Farey Brothers' Bakery (former)

Location

20-26 Liddiard Street HAWTHORN, BOROONDARA CITY

Level

Incl in HO area indiv sig

Statement of Significance

What is Significant?

The former Farey Brothers' Bakery at 20-26 Liddiard Street, Hawthorn, is significant. It was constructed in 1915 to a design by architect F.G. Leslie Allen for brothers William Alfred, James Harold and Leslie Francis Farey. The Liddiard Street buildings housed a wholesale bakery, with goods sold through the brothers' retail outlets on Burke Road, Glenferrie Road, and Burwood Road, Hawthorn. The site was used as a bakery until 1970, and at the end of that decade it was converted to offices and workshops.

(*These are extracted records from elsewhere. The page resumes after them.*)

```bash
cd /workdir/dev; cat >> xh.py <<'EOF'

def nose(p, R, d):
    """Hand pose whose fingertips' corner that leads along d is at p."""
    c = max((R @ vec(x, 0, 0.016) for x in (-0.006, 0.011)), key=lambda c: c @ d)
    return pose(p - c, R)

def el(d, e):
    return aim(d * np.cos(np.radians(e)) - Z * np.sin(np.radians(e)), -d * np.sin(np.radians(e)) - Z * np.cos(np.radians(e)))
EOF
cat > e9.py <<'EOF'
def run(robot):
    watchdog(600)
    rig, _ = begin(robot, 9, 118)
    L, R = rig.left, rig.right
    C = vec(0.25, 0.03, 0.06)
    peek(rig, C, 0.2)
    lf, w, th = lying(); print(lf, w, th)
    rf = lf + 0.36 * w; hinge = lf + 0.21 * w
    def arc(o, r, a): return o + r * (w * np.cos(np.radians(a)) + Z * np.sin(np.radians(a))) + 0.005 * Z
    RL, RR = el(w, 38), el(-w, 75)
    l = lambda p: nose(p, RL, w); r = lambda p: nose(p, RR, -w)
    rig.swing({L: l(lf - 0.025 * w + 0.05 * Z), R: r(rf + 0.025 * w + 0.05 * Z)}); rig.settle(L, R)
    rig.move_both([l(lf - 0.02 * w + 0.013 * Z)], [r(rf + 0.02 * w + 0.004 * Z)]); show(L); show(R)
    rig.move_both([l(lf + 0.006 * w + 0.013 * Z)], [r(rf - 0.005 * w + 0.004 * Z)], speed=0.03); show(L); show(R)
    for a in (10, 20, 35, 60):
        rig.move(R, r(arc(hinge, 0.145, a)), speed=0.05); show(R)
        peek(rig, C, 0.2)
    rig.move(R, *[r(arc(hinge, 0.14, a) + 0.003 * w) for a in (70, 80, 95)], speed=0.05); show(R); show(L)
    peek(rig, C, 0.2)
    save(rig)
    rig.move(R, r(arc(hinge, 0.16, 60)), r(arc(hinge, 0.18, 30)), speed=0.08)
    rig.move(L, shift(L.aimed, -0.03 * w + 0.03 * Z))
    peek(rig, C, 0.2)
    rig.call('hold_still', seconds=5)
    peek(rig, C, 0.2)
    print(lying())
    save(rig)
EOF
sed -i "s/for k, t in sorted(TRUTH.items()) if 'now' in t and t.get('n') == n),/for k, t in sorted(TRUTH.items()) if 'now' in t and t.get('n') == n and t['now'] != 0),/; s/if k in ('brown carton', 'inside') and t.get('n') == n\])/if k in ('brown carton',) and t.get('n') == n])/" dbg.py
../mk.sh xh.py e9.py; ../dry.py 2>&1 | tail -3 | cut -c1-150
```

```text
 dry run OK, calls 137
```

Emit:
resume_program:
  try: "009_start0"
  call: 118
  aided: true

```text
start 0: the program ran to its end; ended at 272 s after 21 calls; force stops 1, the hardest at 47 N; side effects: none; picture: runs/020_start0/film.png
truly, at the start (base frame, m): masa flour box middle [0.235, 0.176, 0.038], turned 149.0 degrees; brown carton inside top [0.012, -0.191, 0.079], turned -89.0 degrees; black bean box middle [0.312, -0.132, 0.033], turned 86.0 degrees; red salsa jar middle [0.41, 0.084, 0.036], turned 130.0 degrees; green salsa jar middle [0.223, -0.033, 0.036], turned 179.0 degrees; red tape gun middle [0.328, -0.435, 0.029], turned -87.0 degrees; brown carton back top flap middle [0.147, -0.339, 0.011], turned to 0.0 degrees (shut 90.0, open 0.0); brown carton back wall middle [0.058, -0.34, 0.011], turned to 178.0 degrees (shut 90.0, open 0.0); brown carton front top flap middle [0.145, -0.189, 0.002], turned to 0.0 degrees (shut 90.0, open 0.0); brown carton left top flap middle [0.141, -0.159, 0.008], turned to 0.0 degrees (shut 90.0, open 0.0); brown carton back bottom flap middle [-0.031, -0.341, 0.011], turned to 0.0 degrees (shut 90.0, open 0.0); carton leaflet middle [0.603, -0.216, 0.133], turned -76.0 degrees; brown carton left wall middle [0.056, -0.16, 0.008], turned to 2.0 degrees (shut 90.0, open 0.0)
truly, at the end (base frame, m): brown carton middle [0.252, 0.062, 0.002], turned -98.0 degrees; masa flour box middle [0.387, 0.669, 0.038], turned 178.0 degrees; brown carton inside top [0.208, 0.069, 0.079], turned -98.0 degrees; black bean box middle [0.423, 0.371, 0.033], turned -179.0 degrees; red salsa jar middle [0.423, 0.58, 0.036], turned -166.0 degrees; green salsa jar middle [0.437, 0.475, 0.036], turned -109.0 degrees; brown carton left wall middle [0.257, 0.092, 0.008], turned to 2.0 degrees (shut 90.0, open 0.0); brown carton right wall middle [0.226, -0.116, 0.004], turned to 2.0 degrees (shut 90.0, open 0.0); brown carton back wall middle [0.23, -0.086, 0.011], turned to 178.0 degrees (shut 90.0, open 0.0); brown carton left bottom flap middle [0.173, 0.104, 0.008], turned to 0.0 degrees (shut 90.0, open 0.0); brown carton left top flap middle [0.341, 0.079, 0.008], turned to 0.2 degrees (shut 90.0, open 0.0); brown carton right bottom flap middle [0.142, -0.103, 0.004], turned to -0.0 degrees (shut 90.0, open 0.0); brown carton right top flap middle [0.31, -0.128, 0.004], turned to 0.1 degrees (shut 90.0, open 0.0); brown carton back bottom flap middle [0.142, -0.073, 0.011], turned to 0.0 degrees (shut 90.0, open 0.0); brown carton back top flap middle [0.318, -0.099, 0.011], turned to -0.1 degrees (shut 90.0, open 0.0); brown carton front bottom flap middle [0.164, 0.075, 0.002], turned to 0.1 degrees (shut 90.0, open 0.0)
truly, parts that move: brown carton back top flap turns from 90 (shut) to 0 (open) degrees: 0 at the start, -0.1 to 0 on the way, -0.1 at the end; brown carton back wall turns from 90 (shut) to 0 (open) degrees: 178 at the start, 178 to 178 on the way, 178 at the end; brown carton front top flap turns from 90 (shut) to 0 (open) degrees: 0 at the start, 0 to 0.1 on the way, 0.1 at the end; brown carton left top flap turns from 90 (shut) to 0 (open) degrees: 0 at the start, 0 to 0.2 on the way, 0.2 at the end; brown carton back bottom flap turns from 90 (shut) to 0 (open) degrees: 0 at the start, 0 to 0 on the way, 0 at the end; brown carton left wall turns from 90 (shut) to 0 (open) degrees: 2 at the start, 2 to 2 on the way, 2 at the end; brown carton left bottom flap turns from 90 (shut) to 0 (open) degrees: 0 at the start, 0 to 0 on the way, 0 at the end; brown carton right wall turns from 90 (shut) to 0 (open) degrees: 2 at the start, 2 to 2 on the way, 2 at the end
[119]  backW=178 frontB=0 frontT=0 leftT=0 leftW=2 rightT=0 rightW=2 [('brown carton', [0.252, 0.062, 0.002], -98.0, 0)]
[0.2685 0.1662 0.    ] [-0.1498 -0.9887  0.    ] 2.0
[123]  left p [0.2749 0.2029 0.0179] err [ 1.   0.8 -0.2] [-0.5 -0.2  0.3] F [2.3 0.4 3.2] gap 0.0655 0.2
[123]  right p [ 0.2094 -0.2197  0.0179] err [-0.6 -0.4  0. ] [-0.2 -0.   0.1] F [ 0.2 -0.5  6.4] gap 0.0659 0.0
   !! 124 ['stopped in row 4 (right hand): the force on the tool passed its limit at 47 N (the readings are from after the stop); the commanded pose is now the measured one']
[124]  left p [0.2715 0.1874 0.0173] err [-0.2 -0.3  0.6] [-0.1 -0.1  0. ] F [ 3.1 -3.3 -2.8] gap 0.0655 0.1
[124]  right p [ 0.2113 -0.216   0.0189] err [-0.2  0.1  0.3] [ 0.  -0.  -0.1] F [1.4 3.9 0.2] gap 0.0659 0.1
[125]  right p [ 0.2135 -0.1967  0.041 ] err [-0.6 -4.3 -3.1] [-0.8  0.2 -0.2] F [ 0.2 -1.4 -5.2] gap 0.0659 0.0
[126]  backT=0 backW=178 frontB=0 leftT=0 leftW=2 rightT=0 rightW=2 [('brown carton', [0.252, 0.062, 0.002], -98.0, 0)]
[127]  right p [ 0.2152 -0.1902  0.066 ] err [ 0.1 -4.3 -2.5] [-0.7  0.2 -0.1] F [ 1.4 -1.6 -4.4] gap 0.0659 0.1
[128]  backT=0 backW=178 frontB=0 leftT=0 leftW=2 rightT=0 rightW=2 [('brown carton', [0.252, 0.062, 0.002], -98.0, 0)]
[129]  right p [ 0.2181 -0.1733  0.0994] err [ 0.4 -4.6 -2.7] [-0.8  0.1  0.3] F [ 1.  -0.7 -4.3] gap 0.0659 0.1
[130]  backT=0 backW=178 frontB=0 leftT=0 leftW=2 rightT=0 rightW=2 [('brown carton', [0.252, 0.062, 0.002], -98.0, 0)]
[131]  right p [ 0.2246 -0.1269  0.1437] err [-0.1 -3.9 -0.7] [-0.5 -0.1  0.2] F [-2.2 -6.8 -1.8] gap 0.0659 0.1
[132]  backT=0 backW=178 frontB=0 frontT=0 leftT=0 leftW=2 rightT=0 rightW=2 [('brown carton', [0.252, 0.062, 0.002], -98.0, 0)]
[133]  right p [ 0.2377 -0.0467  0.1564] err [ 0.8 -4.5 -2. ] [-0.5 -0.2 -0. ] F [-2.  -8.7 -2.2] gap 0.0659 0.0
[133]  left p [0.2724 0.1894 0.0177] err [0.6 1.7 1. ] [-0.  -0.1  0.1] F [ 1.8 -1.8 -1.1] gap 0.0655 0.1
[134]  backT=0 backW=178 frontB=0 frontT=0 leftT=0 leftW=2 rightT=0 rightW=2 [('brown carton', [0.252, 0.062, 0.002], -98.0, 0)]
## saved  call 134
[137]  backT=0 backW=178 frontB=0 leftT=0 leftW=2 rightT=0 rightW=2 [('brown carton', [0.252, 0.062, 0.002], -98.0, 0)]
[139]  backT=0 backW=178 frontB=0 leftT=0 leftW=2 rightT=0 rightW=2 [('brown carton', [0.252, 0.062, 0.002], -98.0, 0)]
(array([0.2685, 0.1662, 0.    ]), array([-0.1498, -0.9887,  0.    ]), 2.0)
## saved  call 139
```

The site holds a complex of single and double-storey Free Style red brick buildings with cement dressings and tiled gabled roofs. Three principle volumes survive: a two-storey gable-fronted wing with a large arched carriageway through it; a wider section with a transverse gable roof on the west side but set back somewhat from the street and distinguished by a massive double chimney; and a plain, single-storey, gable-fronted building adjoining it on the west side with the same front setback. There is a remnant front wall to the site which was once part of a single-storey building with a low transverse gable roof.

The works associated with the 1979 office conversion are not significant.

How is it significant?

The former Farey Brothers' Bakery is of local historical and aesthetic significance to the City of Boroondara.

Why is it significant?

The Farey Brothers' Bakery is historically significant as one of the small number of pre-WWII industrial buildings to survive in Boroondara. While the former cities of Camberwell and Kew tried to exclude most industry from their boundaries, Hawthorn was the centre of manufacturing in Boroondara for over a century, beginning in the 1840s and '50s with noxious trades, claypits and brickyards. (Criterion A)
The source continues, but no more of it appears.